I made something that turned out very good--I made a kind of pancake using 1 c. besan, 1/2 t of my baking powder, 1/2 t salt, chopped Indian green chilis, chopped green onions, chopped parsley and cilantro, 1/2 c sunflower seeds, and about 1 c. water. I mixed these, let the batter sit 10 minutes, then cooked like regular pancakes, using sunflower oil in a non-stick 6" fry pan. After cooking them I spread a little masti chutney on top. Made me happy. I grew up in India with pakoras and and I thought these were just as good.              Edit: sunflower seeds are not traditional in pakoras, and definitely not needed.

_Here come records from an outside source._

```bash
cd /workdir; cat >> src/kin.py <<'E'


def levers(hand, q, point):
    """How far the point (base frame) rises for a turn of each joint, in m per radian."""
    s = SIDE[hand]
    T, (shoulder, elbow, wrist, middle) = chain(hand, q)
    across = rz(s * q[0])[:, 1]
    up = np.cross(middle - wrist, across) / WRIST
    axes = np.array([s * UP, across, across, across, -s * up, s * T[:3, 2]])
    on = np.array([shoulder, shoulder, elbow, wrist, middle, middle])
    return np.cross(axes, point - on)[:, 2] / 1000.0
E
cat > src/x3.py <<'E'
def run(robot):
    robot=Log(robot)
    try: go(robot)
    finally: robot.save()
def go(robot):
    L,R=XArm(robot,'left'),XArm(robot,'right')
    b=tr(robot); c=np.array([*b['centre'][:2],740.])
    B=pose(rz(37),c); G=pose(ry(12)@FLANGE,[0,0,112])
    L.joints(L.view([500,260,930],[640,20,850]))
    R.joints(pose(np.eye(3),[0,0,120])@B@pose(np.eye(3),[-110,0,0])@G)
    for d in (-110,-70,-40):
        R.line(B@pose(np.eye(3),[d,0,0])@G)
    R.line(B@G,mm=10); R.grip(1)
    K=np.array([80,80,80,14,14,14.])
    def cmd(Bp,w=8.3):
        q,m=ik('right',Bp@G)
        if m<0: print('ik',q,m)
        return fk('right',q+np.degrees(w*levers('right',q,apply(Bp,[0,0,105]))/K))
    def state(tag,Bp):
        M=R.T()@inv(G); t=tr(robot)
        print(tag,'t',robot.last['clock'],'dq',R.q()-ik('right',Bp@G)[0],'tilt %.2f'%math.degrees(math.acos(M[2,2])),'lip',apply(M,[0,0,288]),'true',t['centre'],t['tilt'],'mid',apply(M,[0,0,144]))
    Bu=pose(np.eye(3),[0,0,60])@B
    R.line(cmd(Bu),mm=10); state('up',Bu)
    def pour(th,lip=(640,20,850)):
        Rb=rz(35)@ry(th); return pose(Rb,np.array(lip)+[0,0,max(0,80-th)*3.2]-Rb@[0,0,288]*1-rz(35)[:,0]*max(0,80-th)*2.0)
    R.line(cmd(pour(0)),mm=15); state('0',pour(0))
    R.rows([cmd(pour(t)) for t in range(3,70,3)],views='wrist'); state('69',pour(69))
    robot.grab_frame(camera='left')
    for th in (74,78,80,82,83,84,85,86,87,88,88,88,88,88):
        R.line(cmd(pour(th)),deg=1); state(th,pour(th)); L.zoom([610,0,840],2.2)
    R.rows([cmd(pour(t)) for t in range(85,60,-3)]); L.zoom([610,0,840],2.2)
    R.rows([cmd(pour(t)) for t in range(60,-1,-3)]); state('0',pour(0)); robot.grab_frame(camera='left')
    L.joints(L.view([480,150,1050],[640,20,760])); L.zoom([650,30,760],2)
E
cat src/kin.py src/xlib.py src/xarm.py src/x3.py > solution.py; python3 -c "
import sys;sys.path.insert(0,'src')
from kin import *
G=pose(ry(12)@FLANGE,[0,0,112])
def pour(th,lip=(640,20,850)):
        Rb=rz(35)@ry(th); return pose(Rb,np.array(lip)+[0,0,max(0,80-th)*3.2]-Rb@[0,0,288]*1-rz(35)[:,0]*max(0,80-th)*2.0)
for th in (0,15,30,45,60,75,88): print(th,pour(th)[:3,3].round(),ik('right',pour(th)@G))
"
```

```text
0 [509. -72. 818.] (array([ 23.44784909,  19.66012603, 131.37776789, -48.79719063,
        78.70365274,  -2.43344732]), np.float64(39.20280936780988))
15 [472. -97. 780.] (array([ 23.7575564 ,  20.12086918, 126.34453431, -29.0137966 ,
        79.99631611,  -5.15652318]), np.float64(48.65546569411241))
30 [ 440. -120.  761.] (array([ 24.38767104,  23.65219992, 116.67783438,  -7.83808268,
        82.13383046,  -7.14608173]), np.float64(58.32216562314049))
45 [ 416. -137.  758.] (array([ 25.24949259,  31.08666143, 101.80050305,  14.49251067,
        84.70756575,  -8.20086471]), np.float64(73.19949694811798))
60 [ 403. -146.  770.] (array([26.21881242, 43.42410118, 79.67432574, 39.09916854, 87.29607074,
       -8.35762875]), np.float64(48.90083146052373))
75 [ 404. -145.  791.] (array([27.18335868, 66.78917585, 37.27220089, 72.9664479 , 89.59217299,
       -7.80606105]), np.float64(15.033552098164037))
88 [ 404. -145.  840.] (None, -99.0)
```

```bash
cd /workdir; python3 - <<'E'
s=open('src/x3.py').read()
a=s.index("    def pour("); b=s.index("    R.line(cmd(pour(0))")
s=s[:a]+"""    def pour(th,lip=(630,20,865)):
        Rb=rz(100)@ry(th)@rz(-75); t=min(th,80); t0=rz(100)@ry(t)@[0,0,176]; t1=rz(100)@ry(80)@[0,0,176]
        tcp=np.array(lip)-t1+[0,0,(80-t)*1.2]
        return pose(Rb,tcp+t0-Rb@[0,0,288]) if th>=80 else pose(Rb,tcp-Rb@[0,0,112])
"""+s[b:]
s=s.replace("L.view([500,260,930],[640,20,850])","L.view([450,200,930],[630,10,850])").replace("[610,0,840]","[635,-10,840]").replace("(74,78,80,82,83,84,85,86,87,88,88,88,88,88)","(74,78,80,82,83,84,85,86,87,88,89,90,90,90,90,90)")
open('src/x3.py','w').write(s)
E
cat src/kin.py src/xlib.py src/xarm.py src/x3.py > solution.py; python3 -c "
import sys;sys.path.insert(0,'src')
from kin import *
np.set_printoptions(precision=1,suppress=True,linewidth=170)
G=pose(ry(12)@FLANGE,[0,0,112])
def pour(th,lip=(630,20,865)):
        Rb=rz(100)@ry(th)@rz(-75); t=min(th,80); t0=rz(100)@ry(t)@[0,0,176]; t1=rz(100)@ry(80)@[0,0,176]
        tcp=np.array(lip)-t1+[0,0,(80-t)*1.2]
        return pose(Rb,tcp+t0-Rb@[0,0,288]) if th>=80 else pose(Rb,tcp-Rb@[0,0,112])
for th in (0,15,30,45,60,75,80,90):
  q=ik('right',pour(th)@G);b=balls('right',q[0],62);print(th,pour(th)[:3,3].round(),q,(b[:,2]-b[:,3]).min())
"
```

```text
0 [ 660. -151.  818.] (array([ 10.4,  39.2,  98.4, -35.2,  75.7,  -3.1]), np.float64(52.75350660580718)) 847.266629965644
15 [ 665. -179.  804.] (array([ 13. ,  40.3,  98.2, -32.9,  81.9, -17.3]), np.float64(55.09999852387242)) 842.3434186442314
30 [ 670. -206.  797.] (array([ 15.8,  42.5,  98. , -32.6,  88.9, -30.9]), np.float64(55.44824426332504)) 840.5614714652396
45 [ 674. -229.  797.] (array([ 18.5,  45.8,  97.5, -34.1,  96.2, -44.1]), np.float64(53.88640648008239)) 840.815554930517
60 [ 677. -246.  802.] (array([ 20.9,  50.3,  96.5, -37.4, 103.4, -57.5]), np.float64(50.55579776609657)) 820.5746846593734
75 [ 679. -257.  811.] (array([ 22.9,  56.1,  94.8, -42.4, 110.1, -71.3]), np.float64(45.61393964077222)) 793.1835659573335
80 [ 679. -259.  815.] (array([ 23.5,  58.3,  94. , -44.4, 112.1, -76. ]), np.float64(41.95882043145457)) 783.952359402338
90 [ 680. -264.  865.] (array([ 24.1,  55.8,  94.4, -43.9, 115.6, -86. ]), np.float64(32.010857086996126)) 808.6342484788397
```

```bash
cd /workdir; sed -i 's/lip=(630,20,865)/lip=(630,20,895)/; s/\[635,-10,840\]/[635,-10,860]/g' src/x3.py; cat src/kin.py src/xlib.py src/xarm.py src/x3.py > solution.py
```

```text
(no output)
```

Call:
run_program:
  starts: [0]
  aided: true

Edited by OregonYeti - 2/28/15 at 8:31am
post #10 of 12

Yeah, the injera.  Its a pain just because it has sit.

 

I saw how to make baking powder in an old cookbook I picked up with a huge section on substitutions and equivalencies.  That book was awesome because it had this chart on what every grain and legume came out to in volume after soaking or cooking.  I use that section all the time. 

 

I've seen savory pancake recipes and such like that.  It sounds good. 

post #11 of 12
Thread Starter 

I think my whole wheat and oats pancakes might be my best experiment ever. (People who know me know I do a lot of weird experimenting). The oats soften the wheat, and the wheat in turn holds it together. I love the flavor and the texture. I'll be taking it for lunch at work, at room temperature in a ziploc bag, and there are a lot of things I know I will like with it. A fiery pepper, tomato, and onion thing with boied eggs simmered in it is one I will have with it. My homemade hummus. Chicken curry. Egg salad. Doro wat.


Edited by OregonYeti - 3/1/15 at 11:01pm
post #12 of 12
Thread Starter 

I'm about to find out why people stopped cooking wheat as they do rice. I'm making some steamed wheat "berries", cooked like rice.